Самый молодой из новобранцев «Москвитянина», Борис Алмазов, так и кипел желанием вступить в бой с пороками, развратом, злоупотреблениями, которые виделись ему повсюду. Алмазов был четырьмя годами моложе Островского и с юным пылом жаждал справедливости и правды, хотел смеяться и обличать. Он объяснял Погодину, что не может говорить правду вполовину. В литературе полуправда губительна. «Не все ли это равно, – восклицал Алмазов, – что судье взять не всю предложенную ему взятку, а только половину ее, – и после хвастаться своей честностью перед теми, кто взял полные взятки»[196].
Отец Алмазова был известный московский богач, но уединился в своем имении и мало заботился о будущем сына. Алмазов не смог окончить университетского курса, потому что опоздал внести плату. Он имел отвращение к канцелярской службе, женился на бедной девушке и стойко сносил вместе с нею все лишения. Жизнь помогла ему накопить изрядный запас молодой злости против ветхих и благополучных стариков, и в жизни, и в литературе, и в науке ставивших преграды всему молодому, свежему.

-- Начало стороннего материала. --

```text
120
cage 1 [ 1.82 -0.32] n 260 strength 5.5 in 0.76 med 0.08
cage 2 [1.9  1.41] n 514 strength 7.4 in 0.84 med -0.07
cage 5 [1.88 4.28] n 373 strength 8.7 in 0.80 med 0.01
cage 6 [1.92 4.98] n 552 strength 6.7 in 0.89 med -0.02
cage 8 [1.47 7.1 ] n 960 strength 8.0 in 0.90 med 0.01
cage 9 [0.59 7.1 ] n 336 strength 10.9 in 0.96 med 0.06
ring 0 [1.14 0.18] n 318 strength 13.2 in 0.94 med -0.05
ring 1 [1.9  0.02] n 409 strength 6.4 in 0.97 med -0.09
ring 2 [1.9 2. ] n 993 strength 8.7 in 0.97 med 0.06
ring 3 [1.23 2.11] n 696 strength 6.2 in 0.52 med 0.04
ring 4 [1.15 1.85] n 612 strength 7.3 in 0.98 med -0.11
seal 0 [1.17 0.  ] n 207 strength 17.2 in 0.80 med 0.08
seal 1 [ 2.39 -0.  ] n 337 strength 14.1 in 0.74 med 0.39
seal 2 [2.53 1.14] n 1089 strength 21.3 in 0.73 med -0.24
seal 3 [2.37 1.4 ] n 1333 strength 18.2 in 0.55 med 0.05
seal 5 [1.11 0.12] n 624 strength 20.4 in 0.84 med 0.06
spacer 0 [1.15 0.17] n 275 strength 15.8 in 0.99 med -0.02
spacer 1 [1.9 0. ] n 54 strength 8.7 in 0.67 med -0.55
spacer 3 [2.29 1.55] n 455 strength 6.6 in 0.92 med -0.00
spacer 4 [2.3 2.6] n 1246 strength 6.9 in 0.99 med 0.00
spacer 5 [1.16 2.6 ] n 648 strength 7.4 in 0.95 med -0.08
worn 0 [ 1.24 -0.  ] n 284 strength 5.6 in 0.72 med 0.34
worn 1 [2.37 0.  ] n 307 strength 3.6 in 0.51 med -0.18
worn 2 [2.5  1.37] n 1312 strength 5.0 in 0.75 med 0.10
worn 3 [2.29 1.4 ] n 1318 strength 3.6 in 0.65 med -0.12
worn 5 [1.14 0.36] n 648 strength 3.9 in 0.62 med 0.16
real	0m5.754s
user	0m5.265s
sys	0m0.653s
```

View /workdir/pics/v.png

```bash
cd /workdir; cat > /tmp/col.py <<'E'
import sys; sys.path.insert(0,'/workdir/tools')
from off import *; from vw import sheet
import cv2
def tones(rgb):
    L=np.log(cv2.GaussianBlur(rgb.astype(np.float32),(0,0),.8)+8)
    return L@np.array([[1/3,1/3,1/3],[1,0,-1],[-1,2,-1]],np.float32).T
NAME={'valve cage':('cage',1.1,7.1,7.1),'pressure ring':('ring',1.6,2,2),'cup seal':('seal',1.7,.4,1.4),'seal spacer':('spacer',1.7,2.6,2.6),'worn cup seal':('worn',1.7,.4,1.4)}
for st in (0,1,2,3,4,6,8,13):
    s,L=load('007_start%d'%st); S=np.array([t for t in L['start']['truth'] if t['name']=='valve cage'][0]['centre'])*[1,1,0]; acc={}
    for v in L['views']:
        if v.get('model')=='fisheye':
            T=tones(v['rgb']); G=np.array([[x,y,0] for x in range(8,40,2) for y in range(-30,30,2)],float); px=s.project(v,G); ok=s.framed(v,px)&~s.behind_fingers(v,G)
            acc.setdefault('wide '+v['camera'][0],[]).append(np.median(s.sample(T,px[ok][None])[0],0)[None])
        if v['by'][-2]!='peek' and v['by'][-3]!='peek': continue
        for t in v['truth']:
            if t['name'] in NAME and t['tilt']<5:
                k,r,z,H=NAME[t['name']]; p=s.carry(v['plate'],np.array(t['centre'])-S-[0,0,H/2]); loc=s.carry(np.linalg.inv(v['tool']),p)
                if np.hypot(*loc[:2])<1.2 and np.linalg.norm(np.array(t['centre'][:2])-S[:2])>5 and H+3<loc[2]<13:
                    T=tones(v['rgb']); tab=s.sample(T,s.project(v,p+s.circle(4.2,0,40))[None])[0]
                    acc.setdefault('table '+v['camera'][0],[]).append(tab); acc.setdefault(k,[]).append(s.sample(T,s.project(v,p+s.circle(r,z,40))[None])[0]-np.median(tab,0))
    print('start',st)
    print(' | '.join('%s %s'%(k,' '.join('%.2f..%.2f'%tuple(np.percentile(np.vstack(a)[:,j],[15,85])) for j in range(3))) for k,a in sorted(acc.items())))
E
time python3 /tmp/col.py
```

В обществе неловкий, застенчиво краснеющий, не знавший, куда девать свои длинные ноги, он, когда задевали больные для него темы, говорил хорошо и язвительно. Природой ему был дан насмешливый склад ума и легкое, живое перо. Он свободно рифмовал и не затруднялся в изъяснении сложных эстетических истин разговорным слогом, нередко с примесью иронии.
Он изобрел себе псевдоним – Эраст Благонравов – и стал печатать на страницах чопорно-скучного «Москвитянина» некое странное сочинение, да не в одном номере, а с продолжением. Критическую статью он переложил в диалог и соединил в ней фельетон, очерк нравов, памфлет и фантастическую сатиру. Сам Эраст Благонравов выступал в статье как действующее лицо, а остро очерченные литературные персонажи представляли оттенки критических мнений. Статья называлась несколько витиевато: «Сон по случаю одной комедии. Драматическая фантазия с отвлеченными рассуждениями, патетическими местами, хорами, танцами, торжеством добродетели, наказанием порока, бенгальским огнем и великолепным спектаклем». Трактовала статья, и довольно прозрачно, о запрещенной комедии «Банкрот»[197].
Своими едкими озорными фельетонами Алмазов, может быть, более всего способствовал перемене репутации старого «Москвитянина». Журнал как бы объявлял читателям, что намерен издаваться по-новому. Эраст Благонравов разрешил себе посмеяться не только над петербургскими журналами и кумирами «западнической» публики (в господине, который всему на свете предпочитал комфорт, светское общество, верховую езду в манеже, ценил английскую сдержанность, а в повестях своих бранил «Москву, провинцию, неумение одеваться к лицу», узнавали черты Панаева). Молодой критик не оставил в покое и самого Погодина и под кровом его же журнала иронизировал над неким «страстным любителем славянских древностей», который трудится над исследованиями «О ложке Александра Македонского» и «О вилке Дария Истаспа».
Протест против пустопорожней «светскости» в литературе, шаркающего «дендизма» и бесплодной ученой схоластики, горячее участие к проявлениям искренности, самобытности разделяли все члены «молодой редакции». От этих слишком общих притяжений и отталкиваний здорового вкуса стал постепенно уходить и выделяться резкостью суждений Аполлон Григорьев. С каждым месяцем он все более претендовал на роль идейного главы и главного теоретика кружка.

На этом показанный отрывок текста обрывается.